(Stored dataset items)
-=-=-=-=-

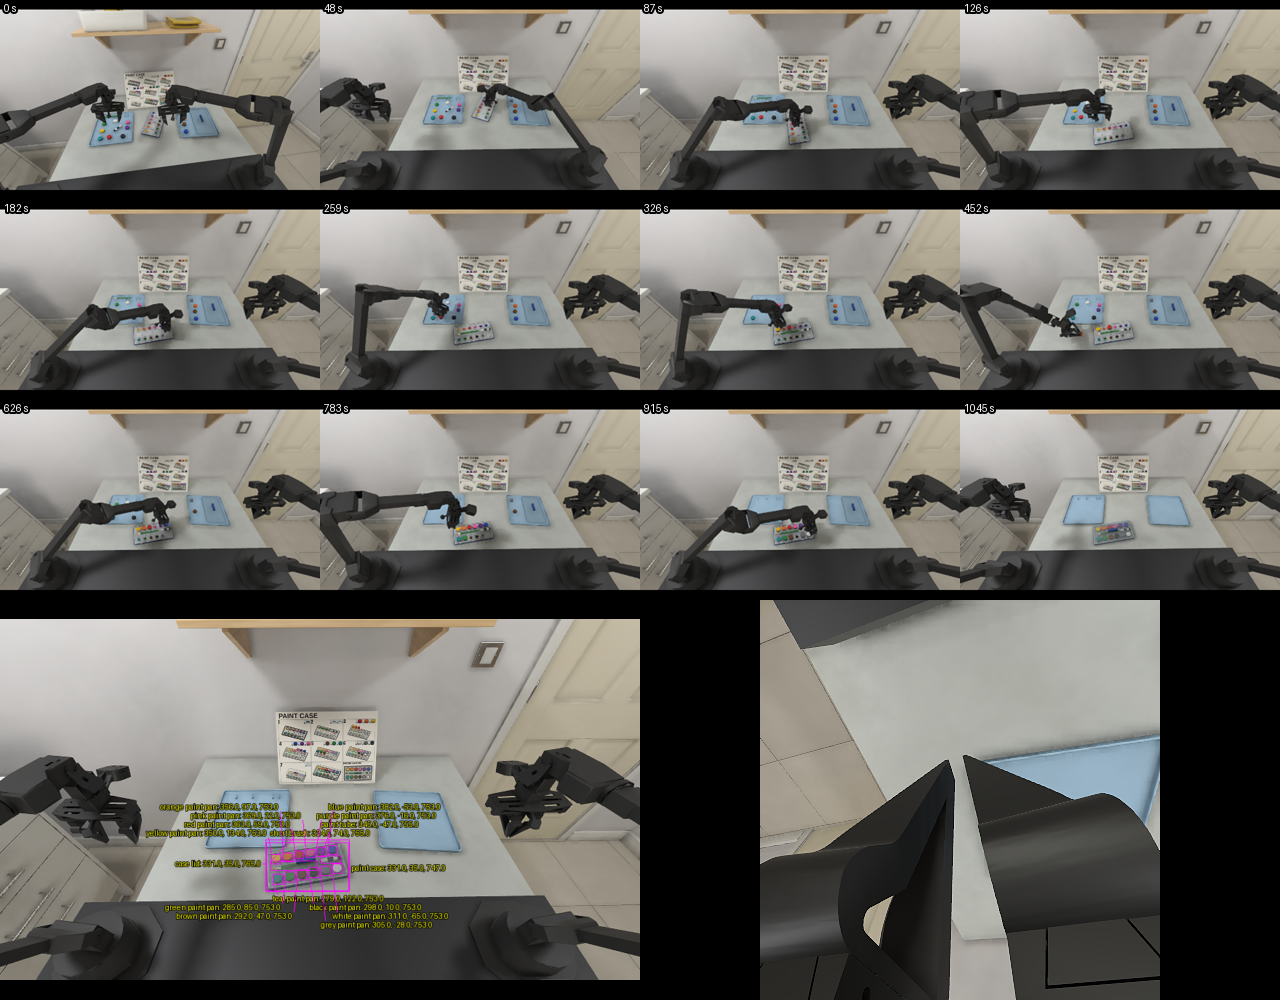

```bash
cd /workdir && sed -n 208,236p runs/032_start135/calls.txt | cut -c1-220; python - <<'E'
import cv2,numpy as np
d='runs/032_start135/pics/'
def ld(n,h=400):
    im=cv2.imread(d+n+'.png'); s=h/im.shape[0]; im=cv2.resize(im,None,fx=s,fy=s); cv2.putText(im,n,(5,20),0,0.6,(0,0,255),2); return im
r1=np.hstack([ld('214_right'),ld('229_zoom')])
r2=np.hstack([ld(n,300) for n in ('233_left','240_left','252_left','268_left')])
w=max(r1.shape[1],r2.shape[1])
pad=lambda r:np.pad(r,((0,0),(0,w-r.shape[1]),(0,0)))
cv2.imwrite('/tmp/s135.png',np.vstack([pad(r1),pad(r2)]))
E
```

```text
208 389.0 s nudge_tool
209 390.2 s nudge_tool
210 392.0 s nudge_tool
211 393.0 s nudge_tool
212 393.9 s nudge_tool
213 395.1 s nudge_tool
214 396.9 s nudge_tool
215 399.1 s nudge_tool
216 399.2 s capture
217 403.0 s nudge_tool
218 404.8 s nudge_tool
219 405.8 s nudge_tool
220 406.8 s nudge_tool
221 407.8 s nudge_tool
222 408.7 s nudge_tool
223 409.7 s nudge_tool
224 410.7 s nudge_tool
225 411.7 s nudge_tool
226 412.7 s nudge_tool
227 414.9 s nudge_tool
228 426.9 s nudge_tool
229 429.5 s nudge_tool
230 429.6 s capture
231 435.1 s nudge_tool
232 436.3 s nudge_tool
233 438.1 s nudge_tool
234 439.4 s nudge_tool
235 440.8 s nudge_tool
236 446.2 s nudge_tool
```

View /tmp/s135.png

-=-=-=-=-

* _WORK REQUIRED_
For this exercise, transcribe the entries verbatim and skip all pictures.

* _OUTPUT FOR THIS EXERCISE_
```bash
cd /workdir && sed -n 208,236p runs/032_start135/calls.txt | cut -c1-220; python - <<'E'
import cv2,numpy as np
d='runs/032_start135/pics/'
def ld(n,h=400):
    im=cv2.imread(d+n+'.png'); s=h/im.shape[0]; im=cv2.resize(im,None,fx=s,fy=s); cv2.putText(im,n,(5,20),0,0.6,(0,0,255),2); return im
r1=np.hstack([ld('214_right'),ld('229_zoom')])
r2=np.hstack([ld(n,300) for n in ('233_left','240_left','252_left','268_left')])
w=max(r1.shape[1],r2.shape[1])
pad=lambda r:np.pad(r,((0,0),(0,w-r.shape[1]),(0,0)))
cv2.imwrite('/tmp/s135.png',np.vstack([pad(r1),pad(r2)]))
E
```

```text
208 389.0 s nudge_tool
209 390.2 s nudge_tool
210 392.0 s nudge_tool
211 393.0 s nudge_tool
212 393.9 s nudge_tool
213 395.1 s nudge_tool
214 396.9 s nudge_tool
215 399.1 s nudge_tool
216 399.2 s capture
217 403.0 s nudge_tool
218 404.8 s nudge_tool
219 405.8 s nudge_tool
220 406.8 s nudge_tool
221 407.8 s nudge_tool
222 408.7 s nudge_tool
223 409.7 s nudge_tool
224 410.7 s nudge_tool
225 411.7 s nudge_tool
226 412.7 s nudge_tool
227 414.9 s nudge_tool
228 426.9 s nudge_tool
229 429.5 s nudge_tool
230 429.6 s capture
231 435.1 s nudge_tool
232 436.3 s nudge_tool
233 438.1 s nudge_tool
234 439.4 s nudge_tool
235 440.8 s nudge_tool
236 446.2 s nudge_tool
```

View /tmp/s135.png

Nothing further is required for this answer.